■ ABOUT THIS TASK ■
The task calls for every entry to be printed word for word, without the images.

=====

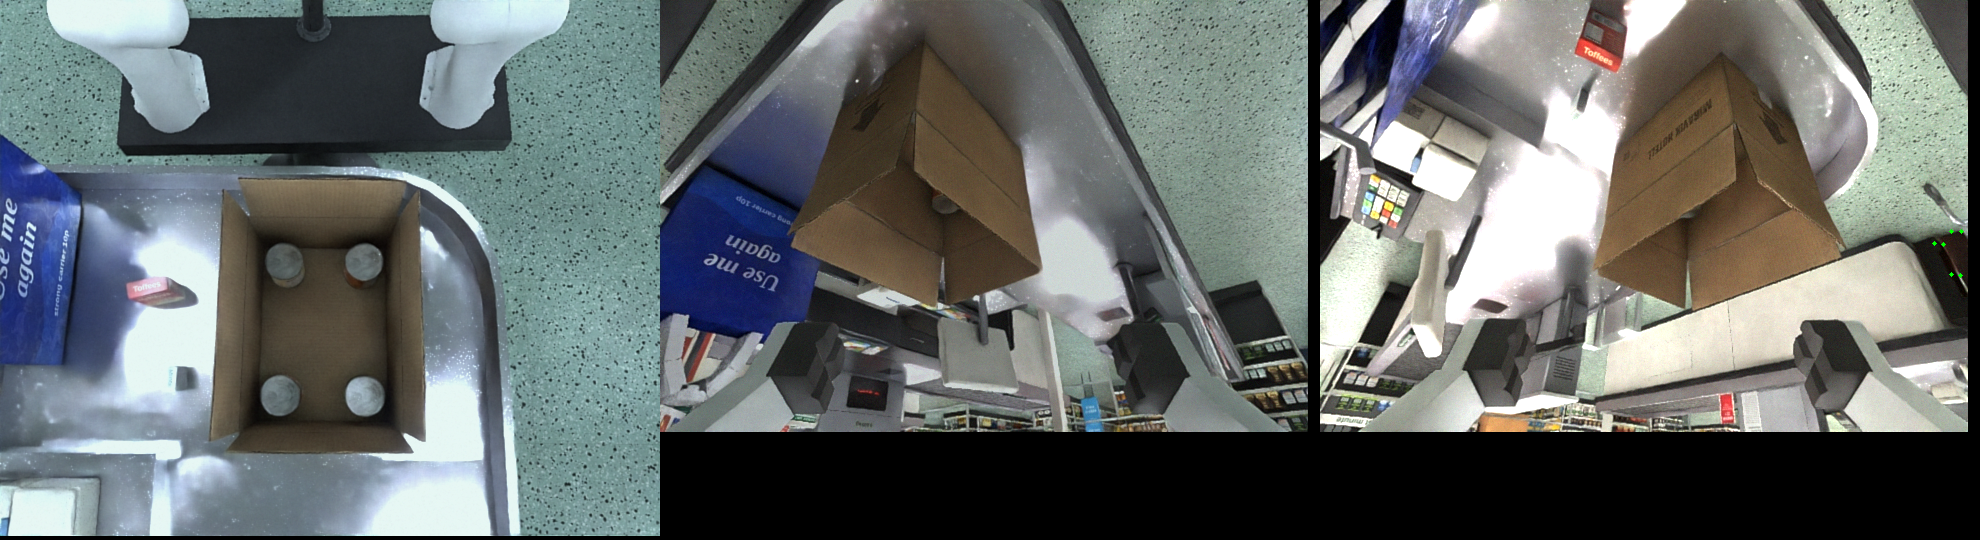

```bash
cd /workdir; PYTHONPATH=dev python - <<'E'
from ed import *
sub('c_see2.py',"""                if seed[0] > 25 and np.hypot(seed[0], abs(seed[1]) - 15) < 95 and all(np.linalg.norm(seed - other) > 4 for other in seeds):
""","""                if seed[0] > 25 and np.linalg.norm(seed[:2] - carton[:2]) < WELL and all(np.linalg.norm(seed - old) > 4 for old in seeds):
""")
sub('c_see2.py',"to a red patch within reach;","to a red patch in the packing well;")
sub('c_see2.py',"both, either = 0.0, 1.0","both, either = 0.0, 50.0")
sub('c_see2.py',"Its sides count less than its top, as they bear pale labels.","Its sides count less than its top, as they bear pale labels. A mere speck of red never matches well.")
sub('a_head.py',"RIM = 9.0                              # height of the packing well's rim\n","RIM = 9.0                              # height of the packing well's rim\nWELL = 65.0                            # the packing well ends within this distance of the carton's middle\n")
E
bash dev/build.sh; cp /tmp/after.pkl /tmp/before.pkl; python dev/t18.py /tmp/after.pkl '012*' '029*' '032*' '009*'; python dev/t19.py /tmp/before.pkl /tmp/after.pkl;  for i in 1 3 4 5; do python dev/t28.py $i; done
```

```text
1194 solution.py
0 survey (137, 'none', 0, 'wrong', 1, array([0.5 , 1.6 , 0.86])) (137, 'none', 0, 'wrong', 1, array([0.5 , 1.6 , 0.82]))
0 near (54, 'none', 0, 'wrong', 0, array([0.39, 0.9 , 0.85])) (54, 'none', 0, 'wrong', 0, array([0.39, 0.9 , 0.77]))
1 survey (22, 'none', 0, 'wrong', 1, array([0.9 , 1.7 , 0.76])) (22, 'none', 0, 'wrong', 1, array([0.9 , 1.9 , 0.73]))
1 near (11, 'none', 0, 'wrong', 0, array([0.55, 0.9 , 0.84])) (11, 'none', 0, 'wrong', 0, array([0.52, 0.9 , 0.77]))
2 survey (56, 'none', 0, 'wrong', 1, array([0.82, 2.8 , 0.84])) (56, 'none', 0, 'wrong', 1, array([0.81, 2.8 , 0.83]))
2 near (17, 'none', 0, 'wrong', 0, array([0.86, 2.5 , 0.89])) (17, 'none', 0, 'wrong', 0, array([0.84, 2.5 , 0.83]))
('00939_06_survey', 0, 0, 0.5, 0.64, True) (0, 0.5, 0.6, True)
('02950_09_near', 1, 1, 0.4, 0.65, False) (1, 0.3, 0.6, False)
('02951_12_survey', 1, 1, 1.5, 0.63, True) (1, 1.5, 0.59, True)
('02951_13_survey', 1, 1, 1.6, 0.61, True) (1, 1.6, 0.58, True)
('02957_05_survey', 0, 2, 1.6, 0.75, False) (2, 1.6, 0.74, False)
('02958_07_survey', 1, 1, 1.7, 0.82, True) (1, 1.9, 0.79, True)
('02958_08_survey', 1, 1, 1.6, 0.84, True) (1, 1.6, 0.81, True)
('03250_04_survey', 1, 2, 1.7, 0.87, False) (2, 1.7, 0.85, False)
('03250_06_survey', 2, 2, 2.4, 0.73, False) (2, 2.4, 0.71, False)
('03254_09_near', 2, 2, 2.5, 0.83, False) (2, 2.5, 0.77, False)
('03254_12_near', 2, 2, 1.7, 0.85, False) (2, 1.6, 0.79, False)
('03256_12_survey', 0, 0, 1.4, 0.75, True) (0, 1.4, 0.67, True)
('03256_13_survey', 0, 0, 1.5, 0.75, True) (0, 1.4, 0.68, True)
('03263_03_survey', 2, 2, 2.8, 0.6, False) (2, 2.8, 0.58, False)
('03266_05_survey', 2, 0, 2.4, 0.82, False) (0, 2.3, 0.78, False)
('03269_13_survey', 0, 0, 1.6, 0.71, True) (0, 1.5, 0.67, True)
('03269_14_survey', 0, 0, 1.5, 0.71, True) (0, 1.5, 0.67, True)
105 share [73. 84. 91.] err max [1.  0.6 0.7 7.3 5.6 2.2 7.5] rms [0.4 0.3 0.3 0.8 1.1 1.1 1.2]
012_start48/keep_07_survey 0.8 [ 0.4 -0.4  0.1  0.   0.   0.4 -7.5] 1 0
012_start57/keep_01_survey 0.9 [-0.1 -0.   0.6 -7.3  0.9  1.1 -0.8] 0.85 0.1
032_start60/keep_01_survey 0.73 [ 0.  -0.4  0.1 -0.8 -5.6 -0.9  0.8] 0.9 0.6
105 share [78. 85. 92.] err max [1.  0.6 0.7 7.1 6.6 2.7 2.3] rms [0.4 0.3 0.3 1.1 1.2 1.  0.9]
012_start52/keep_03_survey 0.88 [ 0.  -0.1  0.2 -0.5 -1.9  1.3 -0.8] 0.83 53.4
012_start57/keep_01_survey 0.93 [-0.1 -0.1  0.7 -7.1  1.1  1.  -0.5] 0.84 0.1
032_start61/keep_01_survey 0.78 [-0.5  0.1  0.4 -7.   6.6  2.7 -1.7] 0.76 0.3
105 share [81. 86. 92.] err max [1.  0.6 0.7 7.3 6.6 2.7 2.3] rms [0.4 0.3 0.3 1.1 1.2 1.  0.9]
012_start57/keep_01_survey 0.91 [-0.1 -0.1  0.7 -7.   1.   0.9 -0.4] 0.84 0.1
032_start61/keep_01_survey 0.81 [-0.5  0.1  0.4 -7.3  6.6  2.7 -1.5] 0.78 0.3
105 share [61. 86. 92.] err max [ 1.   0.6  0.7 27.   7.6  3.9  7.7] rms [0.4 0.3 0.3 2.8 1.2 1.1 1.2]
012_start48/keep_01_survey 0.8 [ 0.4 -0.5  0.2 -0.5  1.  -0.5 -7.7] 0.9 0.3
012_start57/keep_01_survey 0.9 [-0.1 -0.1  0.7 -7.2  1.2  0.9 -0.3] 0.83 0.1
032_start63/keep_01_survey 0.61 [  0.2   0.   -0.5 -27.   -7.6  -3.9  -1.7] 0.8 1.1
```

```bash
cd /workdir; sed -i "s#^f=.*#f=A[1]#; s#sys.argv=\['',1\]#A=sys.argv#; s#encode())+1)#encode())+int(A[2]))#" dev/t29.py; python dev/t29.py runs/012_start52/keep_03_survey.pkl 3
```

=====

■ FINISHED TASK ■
```bash
cd /workdir; PYTHONPATH=dev python - <<'E'
from ed import *
sub('c_see2.py',"""                if seed[0] > 25 and np.hypot(seed[0], abs(seed[1]) - 15) < 95 and all(np.linalg.norm(seed - other) > 4 for other in seeds):
""","""                if seed[0] > 25 and np.linalg.norm(seed[:2] - carton[:2]) < WELL and all(np.linalg.norm(seed - old) > 4 for old in seeds):
""")
sub('c_see2.py',"to a red patch within reach;","to a red patch in the packing well;")
sub('c_see2.py',"both, either = 0.0, 1.0","both, either = 0.0, 50.0")
sub('c_see2.py',"Its sides count less than its top, as they bear pale labels.","Its sides count less than its top, as they bear pale labels. A mere speck of red never matches well.")
sub('a_head.py',"RIM = 9.0                              # height of the packing well's rim\n","RIM = 9.0                              # height of the packing well's rim\nWELL = 65.0                            # the packing well ends within this distance of the carton's middle\n")
E
bash dev/build.sh; cp /tmp/after.pkl /tmp/before.pkl; python dev/t18.py /tmp/after.pkl '012*' '029*' '032*' '009*'; python dev/t19.py /tmp/before.pkl /tmp/after.pkl;  for i in 1 3 4 5; do python dev/t28.py $i; done
```

```text
1194 solution.py
0 survey (137, 'none', 0, 'wrong', 1, array([0.5 , 1.6 , 0.86])) (137, 'none', 0, 'wrong', 1, array([0.5 , 1.6 , 0.82]))
0 near (54, 'none', 0, 'wrong', 0, array([0.39, 0.9 , 0.85])) (54, 'none', 0, 'wrong', 0, array([0.39, 0.9 , 0.77]))
1 survey (22, 'none', 0, 'wrong', 1, array([0.9 , 1.7 , 0.76])) (22, 'none', 0, 'wrong', 1, array([0.9 , 1.9 , 0.73]))
1 near (11, 'none', 0, 'wrong', 0, array([0.55, 0.9 , 0.84])) (11, 'none', 0, 'wrong', 0, array([0.52, 0.9 , 0.77]))
2 survey (56, 'none', 0, 'wrong', 1, array([0.82, 2.8 , 0.84])) (56, 'none', 0, 'wrong', 1, array([0.81, 2.8 , 0.83]))
2 near (17, 'none', 0, 'wrong', 0, array([0.86, 2.5 , 0.89])) (17, 'none', 0, 'wrong', 0, array([0.84, 2.5 , 0.83]))
('00939_06_survey', 0, 0, 0.5, 0.64, True) (0, 0.5, 0.6, True)
('02950_09_near', 1, 1, 0.4, 0.65, False) (1, 0.3, 0.6, False)
('02951_12_survey', 1, 1, 1.5, 0.63, True) (1, 1.5, 0.59, True)
('02951_13_survey', 1, 1, 1.6, 0.61, True) (1, 1.6, 0.58, True)
('02957_05_survey', 0, 2, 1.6, 0.75, False) (2, 1.6, 0.74, False)
('02958_07_survey', 1, 1, 1.7, 0.82, True) (1, 1.9, 0.79, True)
('02958_08_survey', 1, 1, 1.6, 0.84, True) (1, 1.6, 0.81, True)
('03250_04_survey', 1, 2, 1.7, 0.87, False) (2, 1.7, 0.85, False)
('03250_06_survey', 2, 2, 2.4, 0.73, False) (2, 2.4, 0.71, False)
('03254_09_near', 2, 2, 2.5, 0.83, False) (2, 2.5, 0.77, False)
('03254_12_near', 2, 2, 1.7, 0.85, False) (2, 1.6, 0.79, False)
('03256_12_survey', 0, 0, 1.4, 0.75, True) (0, 1.4, 0.67, True)
('03256_13_survey', 0, 0, 1.5, 0.75, True) (0, 1.4, 0.68, True)
('03263_03_survey', 2, 2, 2.8, 0.6, False) (2, 2.8, 0.58, False)
('03266_05_survey', 2, 0, 2.4, 0.82, False) (0, 2.3, 0.78, False)
('03269_13_survey', 0, 0, 1.6, 0.71, True) (0, 1.5, 0.67, True)
('03269_14_survey', 0, 0, 1.5, 0.71, True) (0, 1.5, 0.67, True)
105 share [73. 84. 91.] err max [1.  0.6 0.7 7.3 5.6 2.2 7.5] rms [0.4 0.3 0.3 0.8 1.1 1.1 1.2]
012_start48/keep_07_survey 0.8 [ 0.4 -0.4  0.1  0.   0.   0.4 -7.5] 1 0
012_start57/keep_01_survey 0.9 [-0.1 -0.   0.6 -7.3  0.9  1.1 -0.8] 0.85 0.1
032_start60/keep_01_survey 0.73 [ 0.  -0.4  0.1 -0.8 -5.6 -0.9  0.8] 0.9 0.6
105 share [78. 85. 92.] err max [1.  0.6 0.7 7.1 6.6 2.7 2.3] rms [0.4 0.3 0.3 1.1 1.2 1.  0.9]
012_start52/keep_03_survey 0.88 [ 0.  -0.1  0.2 -0.5 -1.9  1.3 -0.8] 0.83 53.4
012_start57/keep_01_survey 0.93 [-0.1 -0.1  0.7 -7.1  1.1  1.  -0.5] 0.84 0.1
032_start61/keep_01_survey 0.78 [-0.5  0.1  0.4 -7.   6.6  2.7 -1.7] 0.76 0.3
105 share [81. 86. 92.] err max [1.  0.6 0.7 7.3 6.6 2.7 2.3] rms [0.4 0.3 0.3 1.1 1.2 1.  0.9]
012_start57/keep_01_survey 0.91 [-0.1 -0.1  0.7 -7.   1.   0.9 -0.4] 0.84 0.1
032_start61/keep_01_survey 0.81 [-0.5  0.1  0.4 -7.3  6.6  2.7 -1.5] 0.78 0.3
105 share [61. 86. 92.] err max [ 1.   0.6  0.7 27.   7.6  3.9  7.7] rms [0.4 0.3 0.3 2.8 1.2 1.1 1.2]
012_start48/keep_01_survey 0.8 [ 0.4 -0.5  0.2 -0.5  1.  -0.5 -7.7] 0.9 0.3
012_start57/keep_01_survey 0.9 [-0.1 -0.1  0.7 -7.2  1.2  0.9 -0.3] 0.83 0.1
032_start63/keep_01_survey 0.61 [  0.2   0.   -0.5 -27.   -7.6  -3.9  -1.7] 0.8 1.1
```

```bash
cd /workdir; sed -i "s#^f=.*#f=A[1]#; s#sys.argv=\['',1\]#A=sys.argv#; s#encode())+1)#encode())+int(A[2]))#" dev/t29.py; python dev/t29.py runs/012_start52/keep_03_survey.pkl 3
```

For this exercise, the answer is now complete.